There being no conceivable answer to this thrust about fencing for time, even for a woman experienced in replying skilfully to men under all sorts of conditions, Ellen Lessing was forced to look up or play the part of a shy girl. So she looked up, lifting her head bravely. There really was nothing else to do.

It was all in his face. He had not come all those hundreds of miles to pay her an evening call, nor did he mean to be put off longer. His eyes held hers: she could not withdraw them.

“It's odd,” he said, speaking slowly, “how like a magnet drawing a steel bar you've drawn me down here. Pull-pull-pull—an irresistible force. I wonder if the magnet feels the attraction, too? Could it pull so hard if it didn't?”

There was a long minute during which neither stirred—it might have been the counterpart of that minute, months back, when they had first observed each other. Recognition it was, perhaps, at the very first; there could be no question about the recognition now—it went deep.

Suddenly he slipped his right arm out of the sling. Before she could draw breath she was in the circle of his arms, but he had not touched her.

“Am I wrong?” he was saying. “Has it pulled both ways from the first?”

It must be as useless for the magnet to resist as for the bar. And when they, have come within a certain distance of each other—

If Red Pepper's left arm caught her in the stronger grasp, the right did all, and more than all, that could have been expected of it.
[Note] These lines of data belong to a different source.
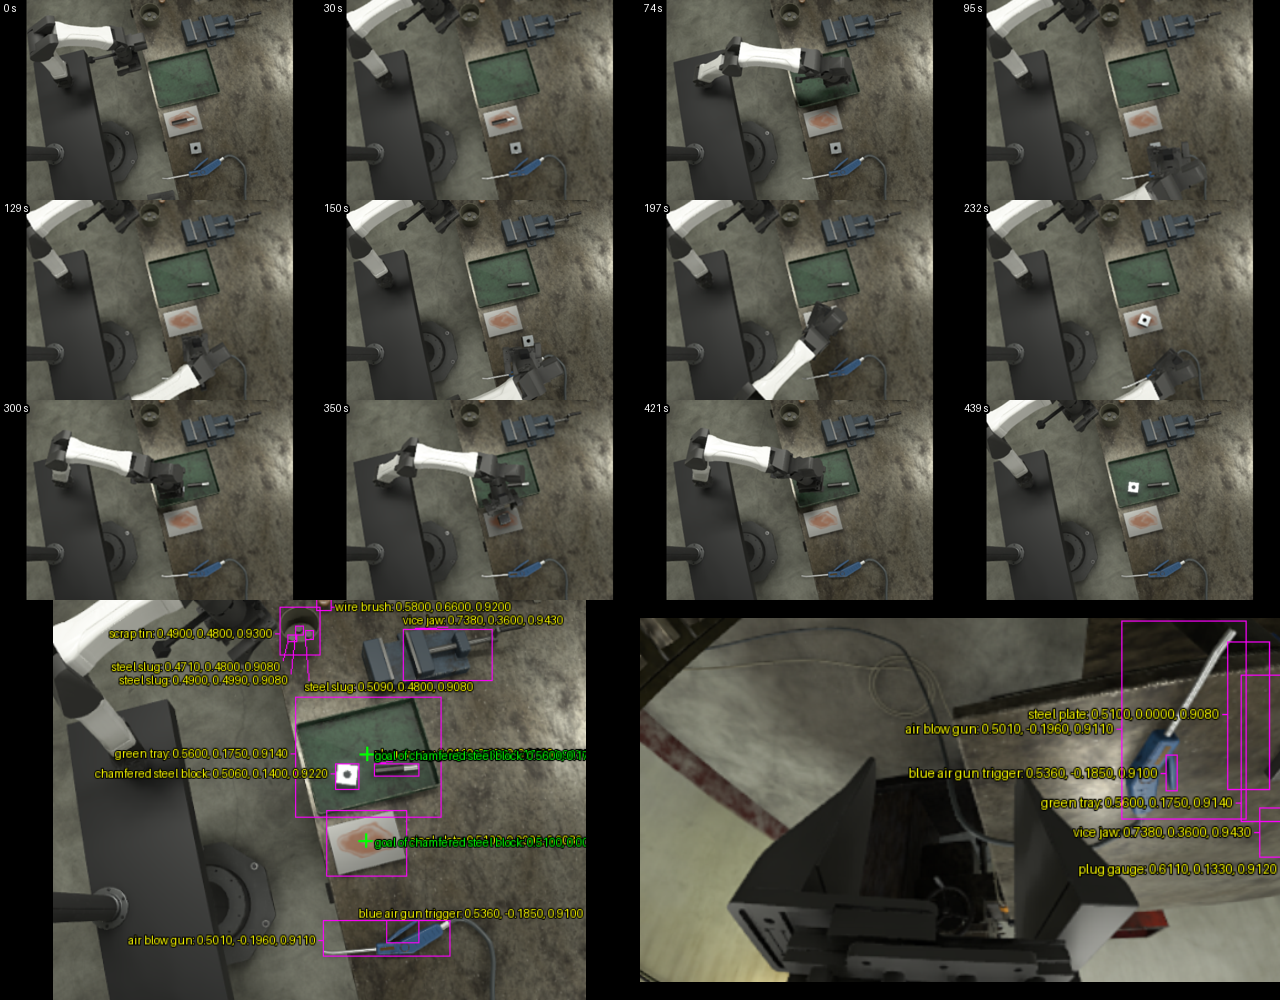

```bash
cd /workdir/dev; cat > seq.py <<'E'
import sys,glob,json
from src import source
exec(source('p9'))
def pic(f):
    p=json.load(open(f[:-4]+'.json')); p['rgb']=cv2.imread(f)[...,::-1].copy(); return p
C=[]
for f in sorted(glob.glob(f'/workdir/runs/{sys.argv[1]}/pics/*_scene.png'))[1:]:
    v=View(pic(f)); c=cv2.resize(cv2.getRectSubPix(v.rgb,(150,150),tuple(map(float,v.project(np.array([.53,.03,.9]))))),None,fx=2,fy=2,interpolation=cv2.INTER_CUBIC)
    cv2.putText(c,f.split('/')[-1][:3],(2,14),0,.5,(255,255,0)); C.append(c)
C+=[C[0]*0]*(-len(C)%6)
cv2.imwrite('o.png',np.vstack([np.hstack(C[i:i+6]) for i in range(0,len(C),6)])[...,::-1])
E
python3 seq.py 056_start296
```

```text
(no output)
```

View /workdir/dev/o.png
It was his right arm which slowly drew her hands up, one after the other, and indicated to them that their place was locked together, behind his neck.

An old garden in South Carolina is a place to lure the Northerner out-of-doors. Before breakfast next morning Burns was walking down the box-bordered paths, feasting his gaze and his sense of fragrance on the clumps of blue and white violets, the clusters of gay crocuses, the splendid spikes of Roman hyacinths. But he did not fail to keep track of all doorways in sight, and when she appeared at the open French window of the drawing-room he was there in a trice, offering her a bunch of purple violets and feasting his eyes upon her morning freshness.

“I'm still dreaming, I think,” said he when he had drawn her back into the quiet room long enough to satisfy himself with the active demonstration that possession means privilege, and had himself fastened the violets in the front of her crisp white morning dress. “Dreaming that I can stay down here in this wonderful paradise with you and not go back to the slave's life I lead.”

“You would never be happy away from that slave's life long, you know,” she reminded him. “The rush of it is the joy of it to you.”

“How will it be to you? I shall be yours, you remember, till Joe Tressler or any other ne'er-do-weel wants me, then I'm his.”

“But you'll always come back to me,” said she.

“And will you be content with that?”

“So long as you want to come back.”

He looked steadily into her eyes, and his own took fire. “Want to come back! I've waited a long time to find the woman I could be sure I should always want to come back to. I thought there would never be such a woman: not for an erratic fellow like me.... But now I'm wondering how I shall ever be able to stay away.”